Annualmente ogni centro di trapianto definisce il tetto massimo di pazienti
iscrivibili in accordo con il proprio centro regionale o interregionale.
5. I pazienti residenti hanno il diritto di iscriversi in ogni caso nelle liste regionali
o dell’aggregazione interregionale; si raccomanda che i pazienti non residenti
non superino il 50% del totale dei pazienti iscritti.

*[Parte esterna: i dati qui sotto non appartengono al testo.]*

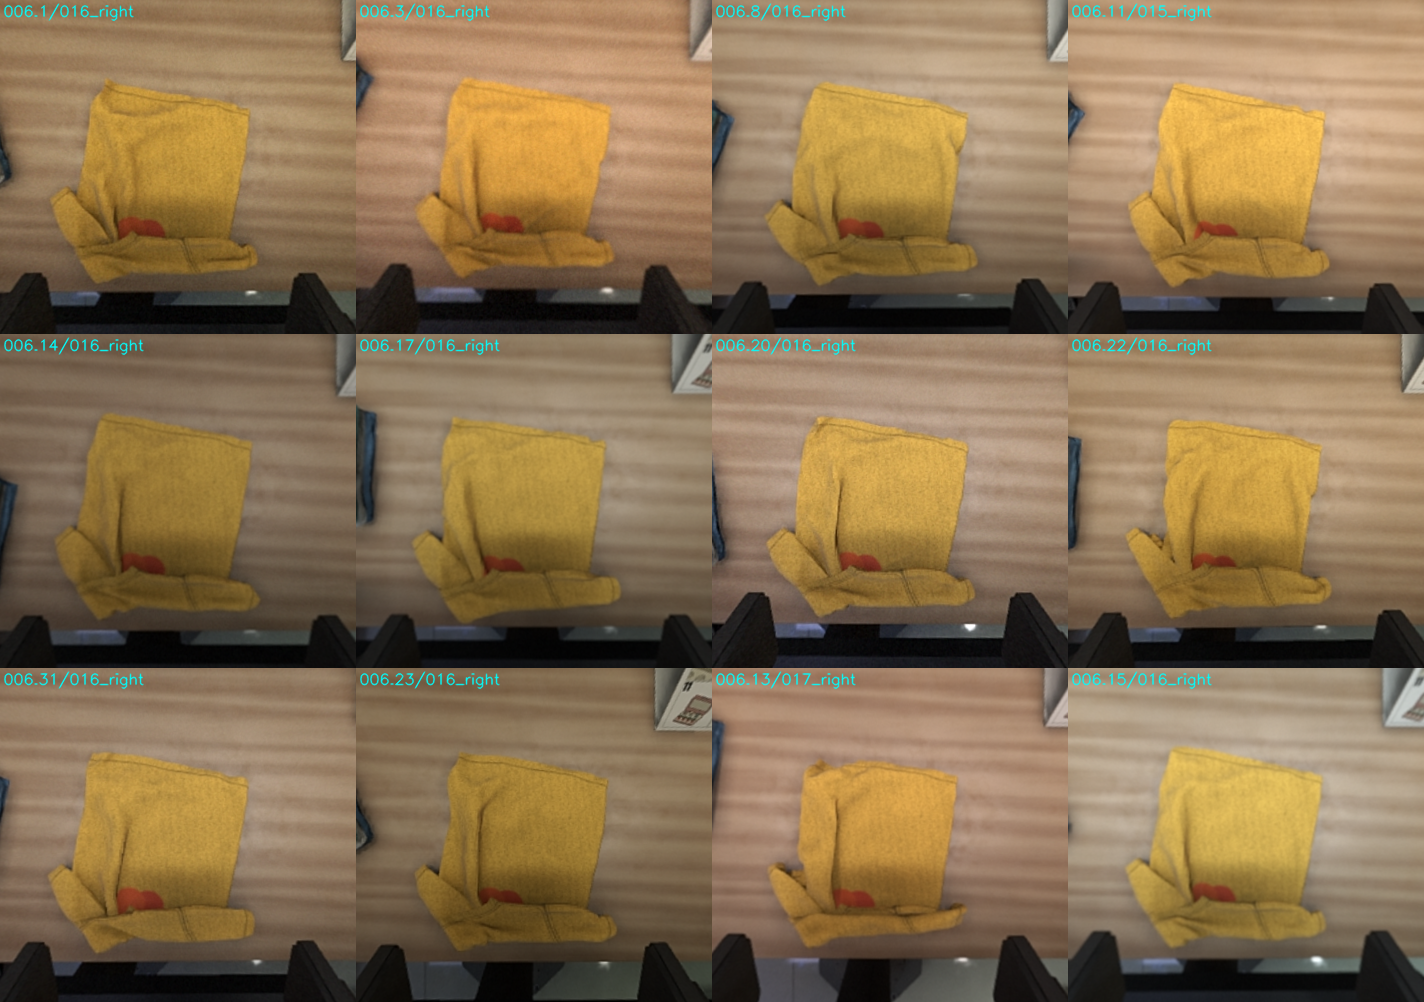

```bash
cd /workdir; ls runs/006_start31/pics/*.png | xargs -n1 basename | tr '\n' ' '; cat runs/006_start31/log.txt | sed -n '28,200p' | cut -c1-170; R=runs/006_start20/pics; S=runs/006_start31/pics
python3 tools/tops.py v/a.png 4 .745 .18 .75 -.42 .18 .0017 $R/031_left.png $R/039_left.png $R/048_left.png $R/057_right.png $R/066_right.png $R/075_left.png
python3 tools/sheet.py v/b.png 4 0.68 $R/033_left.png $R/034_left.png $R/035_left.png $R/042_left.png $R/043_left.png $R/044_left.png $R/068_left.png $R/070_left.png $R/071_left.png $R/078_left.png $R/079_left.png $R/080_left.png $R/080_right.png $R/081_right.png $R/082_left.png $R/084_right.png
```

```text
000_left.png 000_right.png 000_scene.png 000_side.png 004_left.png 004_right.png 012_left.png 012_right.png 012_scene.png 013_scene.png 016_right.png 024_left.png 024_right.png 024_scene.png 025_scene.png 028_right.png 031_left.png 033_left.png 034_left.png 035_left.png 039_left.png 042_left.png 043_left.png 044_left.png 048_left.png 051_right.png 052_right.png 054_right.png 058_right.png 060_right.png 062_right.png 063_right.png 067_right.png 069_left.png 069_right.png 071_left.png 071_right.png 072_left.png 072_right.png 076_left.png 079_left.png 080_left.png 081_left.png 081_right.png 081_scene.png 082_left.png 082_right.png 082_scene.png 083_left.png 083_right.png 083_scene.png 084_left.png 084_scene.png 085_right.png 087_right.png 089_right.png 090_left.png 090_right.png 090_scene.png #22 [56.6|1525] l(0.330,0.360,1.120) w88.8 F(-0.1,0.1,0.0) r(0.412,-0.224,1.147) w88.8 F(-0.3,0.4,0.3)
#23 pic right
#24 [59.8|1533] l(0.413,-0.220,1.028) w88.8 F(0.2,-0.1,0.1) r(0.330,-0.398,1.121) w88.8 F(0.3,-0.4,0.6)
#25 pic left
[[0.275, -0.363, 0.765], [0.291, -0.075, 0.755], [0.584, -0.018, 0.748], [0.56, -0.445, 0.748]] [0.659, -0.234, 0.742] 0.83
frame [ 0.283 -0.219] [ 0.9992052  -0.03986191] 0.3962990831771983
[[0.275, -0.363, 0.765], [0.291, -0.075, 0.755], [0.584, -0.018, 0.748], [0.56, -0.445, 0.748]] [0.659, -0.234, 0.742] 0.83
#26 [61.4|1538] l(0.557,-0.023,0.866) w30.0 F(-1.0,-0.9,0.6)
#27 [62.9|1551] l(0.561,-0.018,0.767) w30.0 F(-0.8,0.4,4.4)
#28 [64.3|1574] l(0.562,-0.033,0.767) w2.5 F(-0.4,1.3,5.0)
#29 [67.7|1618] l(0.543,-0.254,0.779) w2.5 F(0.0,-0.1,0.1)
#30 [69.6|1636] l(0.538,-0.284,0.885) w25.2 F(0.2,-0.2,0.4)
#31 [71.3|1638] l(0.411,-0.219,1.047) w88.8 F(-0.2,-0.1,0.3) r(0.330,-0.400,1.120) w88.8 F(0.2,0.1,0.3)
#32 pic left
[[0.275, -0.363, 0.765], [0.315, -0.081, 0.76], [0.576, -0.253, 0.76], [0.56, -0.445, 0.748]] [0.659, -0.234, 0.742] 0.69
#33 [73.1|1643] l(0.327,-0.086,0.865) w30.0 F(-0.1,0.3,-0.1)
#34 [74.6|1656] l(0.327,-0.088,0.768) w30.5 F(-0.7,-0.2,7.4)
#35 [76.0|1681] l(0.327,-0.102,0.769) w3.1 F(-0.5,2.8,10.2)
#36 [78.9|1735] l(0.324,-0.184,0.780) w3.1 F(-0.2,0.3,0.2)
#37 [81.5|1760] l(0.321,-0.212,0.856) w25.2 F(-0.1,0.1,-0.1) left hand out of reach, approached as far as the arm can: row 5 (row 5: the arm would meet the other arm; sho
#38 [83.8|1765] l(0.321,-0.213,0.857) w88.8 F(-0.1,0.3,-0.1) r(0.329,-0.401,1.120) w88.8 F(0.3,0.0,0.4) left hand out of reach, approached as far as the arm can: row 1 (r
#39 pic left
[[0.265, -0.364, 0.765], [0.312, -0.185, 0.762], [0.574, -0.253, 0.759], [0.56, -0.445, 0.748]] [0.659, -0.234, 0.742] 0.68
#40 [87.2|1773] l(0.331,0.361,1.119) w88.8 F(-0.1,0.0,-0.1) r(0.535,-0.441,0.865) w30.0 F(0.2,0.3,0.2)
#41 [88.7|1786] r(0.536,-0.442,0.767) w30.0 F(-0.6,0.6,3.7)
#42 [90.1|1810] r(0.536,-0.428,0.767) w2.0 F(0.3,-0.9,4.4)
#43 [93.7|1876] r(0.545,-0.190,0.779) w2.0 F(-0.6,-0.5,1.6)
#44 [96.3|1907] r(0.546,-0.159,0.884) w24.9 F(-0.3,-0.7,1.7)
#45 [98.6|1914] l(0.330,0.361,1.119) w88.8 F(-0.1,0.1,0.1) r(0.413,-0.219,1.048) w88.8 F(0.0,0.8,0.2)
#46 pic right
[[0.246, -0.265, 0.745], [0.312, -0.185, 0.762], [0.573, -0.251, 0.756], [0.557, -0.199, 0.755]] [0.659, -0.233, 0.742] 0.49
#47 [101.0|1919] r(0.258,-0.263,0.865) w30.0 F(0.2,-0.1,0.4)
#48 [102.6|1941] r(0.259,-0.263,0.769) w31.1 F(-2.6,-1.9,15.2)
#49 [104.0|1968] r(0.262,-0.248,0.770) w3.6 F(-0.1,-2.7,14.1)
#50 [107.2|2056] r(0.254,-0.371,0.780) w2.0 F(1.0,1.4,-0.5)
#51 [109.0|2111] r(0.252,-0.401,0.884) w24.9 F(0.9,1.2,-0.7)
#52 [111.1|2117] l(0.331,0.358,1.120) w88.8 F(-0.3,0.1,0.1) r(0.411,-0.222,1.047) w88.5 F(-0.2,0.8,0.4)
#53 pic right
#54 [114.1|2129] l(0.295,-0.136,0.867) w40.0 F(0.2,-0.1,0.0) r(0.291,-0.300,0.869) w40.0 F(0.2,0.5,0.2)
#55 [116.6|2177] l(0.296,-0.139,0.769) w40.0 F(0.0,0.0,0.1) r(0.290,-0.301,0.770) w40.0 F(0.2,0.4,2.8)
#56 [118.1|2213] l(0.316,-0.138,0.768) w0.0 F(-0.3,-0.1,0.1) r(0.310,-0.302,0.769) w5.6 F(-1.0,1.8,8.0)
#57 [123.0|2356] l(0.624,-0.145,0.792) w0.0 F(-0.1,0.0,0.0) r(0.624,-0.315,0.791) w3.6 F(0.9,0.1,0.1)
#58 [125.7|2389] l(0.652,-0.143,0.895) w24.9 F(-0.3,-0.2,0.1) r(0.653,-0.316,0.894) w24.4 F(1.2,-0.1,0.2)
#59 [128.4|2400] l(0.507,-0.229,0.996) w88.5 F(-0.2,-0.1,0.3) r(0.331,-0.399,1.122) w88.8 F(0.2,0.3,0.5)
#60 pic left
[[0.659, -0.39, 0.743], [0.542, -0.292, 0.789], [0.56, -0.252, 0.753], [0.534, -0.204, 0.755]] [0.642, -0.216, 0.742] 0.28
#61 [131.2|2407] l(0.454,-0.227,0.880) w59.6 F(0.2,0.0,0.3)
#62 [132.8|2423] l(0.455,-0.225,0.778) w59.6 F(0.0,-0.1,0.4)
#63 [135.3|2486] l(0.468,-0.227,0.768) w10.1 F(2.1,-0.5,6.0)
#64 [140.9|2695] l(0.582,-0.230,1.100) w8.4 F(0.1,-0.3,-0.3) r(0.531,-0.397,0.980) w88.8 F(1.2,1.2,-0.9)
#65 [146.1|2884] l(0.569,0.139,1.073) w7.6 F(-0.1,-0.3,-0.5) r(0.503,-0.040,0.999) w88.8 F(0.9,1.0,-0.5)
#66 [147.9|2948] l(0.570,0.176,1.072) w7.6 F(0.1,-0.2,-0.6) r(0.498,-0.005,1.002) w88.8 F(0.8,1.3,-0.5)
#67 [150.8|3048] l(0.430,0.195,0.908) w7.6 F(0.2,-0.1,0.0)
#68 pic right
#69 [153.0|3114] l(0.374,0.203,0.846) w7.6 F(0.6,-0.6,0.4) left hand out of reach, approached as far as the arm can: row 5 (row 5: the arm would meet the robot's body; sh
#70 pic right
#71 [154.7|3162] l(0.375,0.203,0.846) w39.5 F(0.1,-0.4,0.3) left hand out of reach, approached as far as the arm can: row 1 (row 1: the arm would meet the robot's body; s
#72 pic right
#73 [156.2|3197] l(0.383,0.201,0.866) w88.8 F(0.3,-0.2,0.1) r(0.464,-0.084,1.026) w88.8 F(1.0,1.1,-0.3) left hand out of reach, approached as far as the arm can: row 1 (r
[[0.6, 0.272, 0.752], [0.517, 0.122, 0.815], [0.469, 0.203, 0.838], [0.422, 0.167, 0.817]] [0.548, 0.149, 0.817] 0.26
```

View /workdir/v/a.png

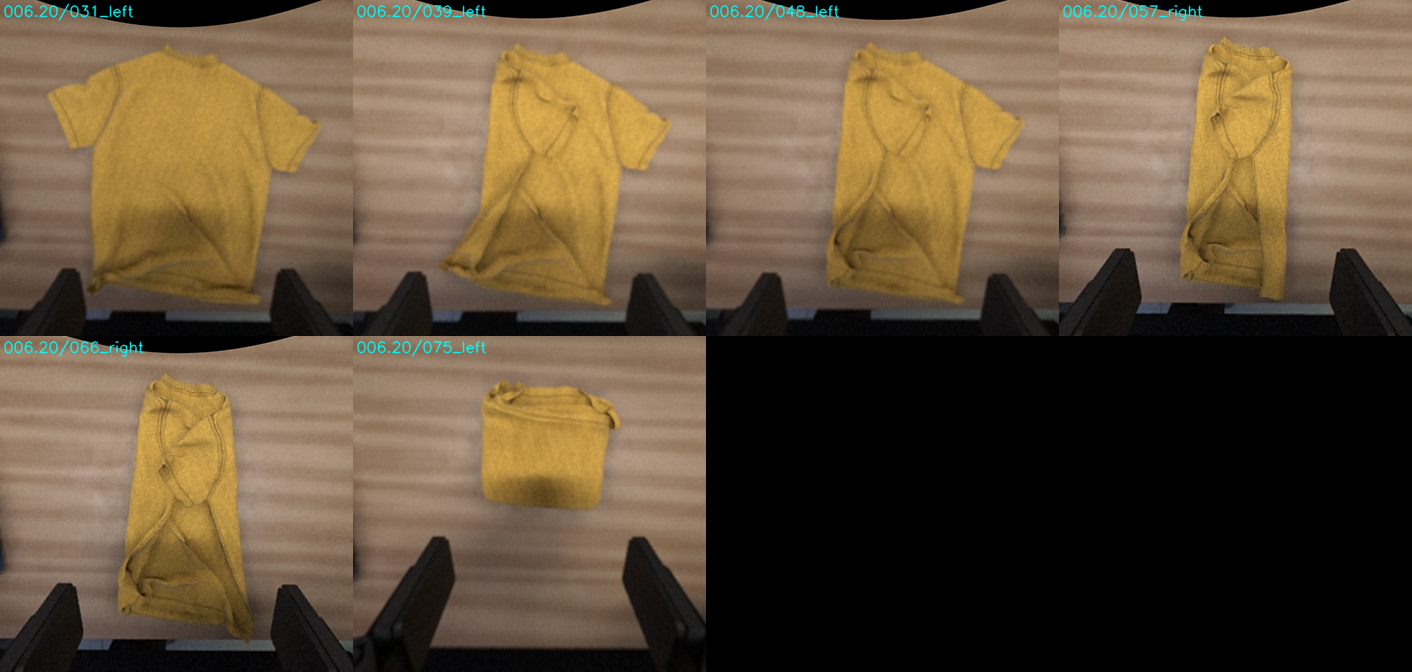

Se le iscrizioni di pazienti non
residenti superano il 50% dei pazienti iscritti il centro trapianto, il centro
regionale o il centro interregionale sono autorizzati a non accettare l’iscrizione
di pazienti non residenti.
6. Al paziente che chiede l’iscrizione in lista il Centro trapianti fornisce le indicazioni
e la modulistica necessarie per presentare la domanda tramite il nefrologo
o il Centro dialisi. Entro trenta giorni dalla richiesta il paziente riceve la
comunicazione della data della visita per l’inserimento oppure la richiesta di
completare la documentazione.
7. La data della visita viene fissata entro sessanta giorni dal ricevimento della documentazione.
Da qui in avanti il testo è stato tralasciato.